Blog 3: Freedom Ride
On July 22nd, I departed the United States. This departure signifies the official beginning of my journey as an expat, a major milestone in my life.
Note: To read “The Harvest” properly, please click hyperlinks like this which will take you to (1) 360-degree photos (2) 360-degree videos, or (3) informative articles that add valuable context. You can use your fingers to scroll through each photo to see the full 360-degree content.
Well, son, I’ll tell you:
Life for me ain’t been no crystal stair.
It’s had tacks in it,
And splinters,
And boards torn up,
And places with no carpet on the floor—
Bare.
But all the time
I’se been a-climbin’ on,
And reachin’ landin’s,
And turnin’ corners,
And sometimes goin’ in the dark
Where there ain’t been no light.
So boy, don’t you turn back.
Don’t you set down on the steps
’Cause you finds it’s kinder hard.
Don’t you fall now—
For I’se still goin’, honey,
I’se still climbin’,
And life for me ain’t been no crystal stair.

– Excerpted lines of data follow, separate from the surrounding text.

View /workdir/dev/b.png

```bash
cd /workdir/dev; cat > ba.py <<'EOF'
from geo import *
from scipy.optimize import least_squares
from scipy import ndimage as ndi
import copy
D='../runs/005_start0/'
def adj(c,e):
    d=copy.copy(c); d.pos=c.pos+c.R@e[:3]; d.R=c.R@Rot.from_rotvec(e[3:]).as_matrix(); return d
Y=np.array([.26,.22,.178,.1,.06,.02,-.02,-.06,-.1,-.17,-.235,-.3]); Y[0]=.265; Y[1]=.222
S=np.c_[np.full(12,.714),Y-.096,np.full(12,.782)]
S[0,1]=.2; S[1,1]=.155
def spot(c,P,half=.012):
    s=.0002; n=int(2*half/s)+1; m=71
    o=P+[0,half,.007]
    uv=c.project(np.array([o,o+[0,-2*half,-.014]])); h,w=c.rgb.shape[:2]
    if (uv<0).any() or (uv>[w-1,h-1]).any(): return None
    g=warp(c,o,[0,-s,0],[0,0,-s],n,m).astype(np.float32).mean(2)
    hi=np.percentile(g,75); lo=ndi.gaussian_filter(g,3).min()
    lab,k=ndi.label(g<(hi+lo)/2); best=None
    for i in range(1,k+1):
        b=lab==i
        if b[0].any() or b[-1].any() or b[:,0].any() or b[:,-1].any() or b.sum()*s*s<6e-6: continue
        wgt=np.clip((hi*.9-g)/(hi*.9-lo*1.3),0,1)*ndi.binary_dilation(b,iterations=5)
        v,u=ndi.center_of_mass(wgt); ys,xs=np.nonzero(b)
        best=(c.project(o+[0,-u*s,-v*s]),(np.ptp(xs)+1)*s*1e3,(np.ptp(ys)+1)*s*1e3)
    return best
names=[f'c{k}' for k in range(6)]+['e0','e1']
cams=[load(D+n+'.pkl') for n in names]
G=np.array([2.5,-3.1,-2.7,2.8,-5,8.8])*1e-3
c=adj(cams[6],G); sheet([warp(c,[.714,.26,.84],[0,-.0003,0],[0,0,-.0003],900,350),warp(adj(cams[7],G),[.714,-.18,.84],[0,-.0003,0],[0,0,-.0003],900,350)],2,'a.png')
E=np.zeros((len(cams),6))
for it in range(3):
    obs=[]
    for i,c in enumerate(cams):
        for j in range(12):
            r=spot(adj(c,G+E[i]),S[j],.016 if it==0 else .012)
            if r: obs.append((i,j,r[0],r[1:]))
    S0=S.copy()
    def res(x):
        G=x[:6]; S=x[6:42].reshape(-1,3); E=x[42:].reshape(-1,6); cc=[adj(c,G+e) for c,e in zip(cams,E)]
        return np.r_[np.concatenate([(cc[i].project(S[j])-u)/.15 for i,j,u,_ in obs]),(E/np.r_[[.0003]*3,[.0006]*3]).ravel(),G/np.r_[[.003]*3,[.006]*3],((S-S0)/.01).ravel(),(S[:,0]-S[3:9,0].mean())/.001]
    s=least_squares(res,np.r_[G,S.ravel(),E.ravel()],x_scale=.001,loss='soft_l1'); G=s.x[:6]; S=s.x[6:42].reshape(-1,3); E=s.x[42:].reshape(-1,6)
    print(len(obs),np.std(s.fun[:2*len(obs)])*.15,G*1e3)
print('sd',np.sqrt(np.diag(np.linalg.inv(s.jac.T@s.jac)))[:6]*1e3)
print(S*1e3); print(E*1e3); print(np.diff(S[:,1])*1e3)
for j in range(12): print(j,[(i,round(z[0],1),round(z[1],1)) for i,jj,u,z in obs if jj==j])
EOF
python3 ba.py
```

- Mother to Son by Langston Hughes
On July 22nd, I departed the United States. This departure signifies the official beginning of my journey as an expat, a major milestone in my life. I’m writing you from Spain, my final destination before relocating to Asia next week. My trip to Spain provided a wonderful change of pace, offering me the perfect opportunity to reflect and write.
I’m now 25 years old, and for the first time in my life, I feel truly wealthy. Many have more money, but that's only one form of wealth. My definition of wealth includes independence (Độc lập), freedom (Tự Do), happiness (Hạnh Phúc), free time, economic security, community, peace of mind, and few obligations. I’m blessed to say I’ve had all of these forms of wealth in abundance over the past four months.
Taking time to realign my life was the best decision I've ever made. My break from work felt like a breath of fresh air. It allowed me to catch up on life, relax, reconnect with friends and family, get inspired, and ultimately rediscover the joy in life.
“Some people die at 25 and aren’t buried until 75” – Ben Franklin
In many ways, I feel like I've died and come back to life. I've grown to enjoy cities I previously hated. I find beauty in birds chirping and train tracks clanking, minutiae I ignored my entire life. This is the most joyful I've ever felt, and I thank my friends and family for making this possible.
The journey here was filled with adversity, but as Fat Joe says, “Tough people last, tough times don’t.” I spent many years as a young professional and child feeling unhappy, angry, and anxious. Many of us experience these growing pains in life and work. Thankfully, the combination of great community, hard work, Stoicism, and Buddhism transformed my outlook on life.
“Don’t hope that events will turn out the way you want, welcome events in whichever way they happen: this is the path to peace.” – Epictetus
Not too long ago, I was much less grounded. I resented many things: being the poor, fatherless kid in a room full of affluent, two-parent households; working for "assholes;" and feeling like things would be better if my skin color were just a few shades lighter. Today, I'm grateful for all of these experiences. Each experience, good and bad, built me into a better version of myself.
The journey I've undertaken for the past four months helped me see this clearly. Since quitting in April, I've stayed with friends and family in San Francisco, Puerto Rico, Boston, Philadelphia, Washington DC, New Jersey, Connecticut, Wassaic, New York City, and Marbella (Spain).
Staying with friends and family kept my expenses low, opened doors to new cultures and experiences, and gave me the perspectives and support I needed to recharge and push forward toward my next life. Leaving the United States on my own terms was liberating, and I wouldn't trade these experiences for the world.
I call my blog "The Harvest," and now, for the first time, it feels like I'm reaping the fruits of the seeds I’ve sown. For the past 15 years, especially the most recent ones on Wall Street, I made countless and sometimes unnecessary sacrifices. Among my friends, I'm notorious for working instead of partying, walking instead of Ubering, and skipping meals I deem overpriced.
My uncle Tony once said, “We don’t have to squeeze every last penny out of life,” and those words resonate more now than ever. I’m beginning to finally find balance, and though the process of finding balance is filled with trial and error, I’m grateful for each step of the process. Amor Fati.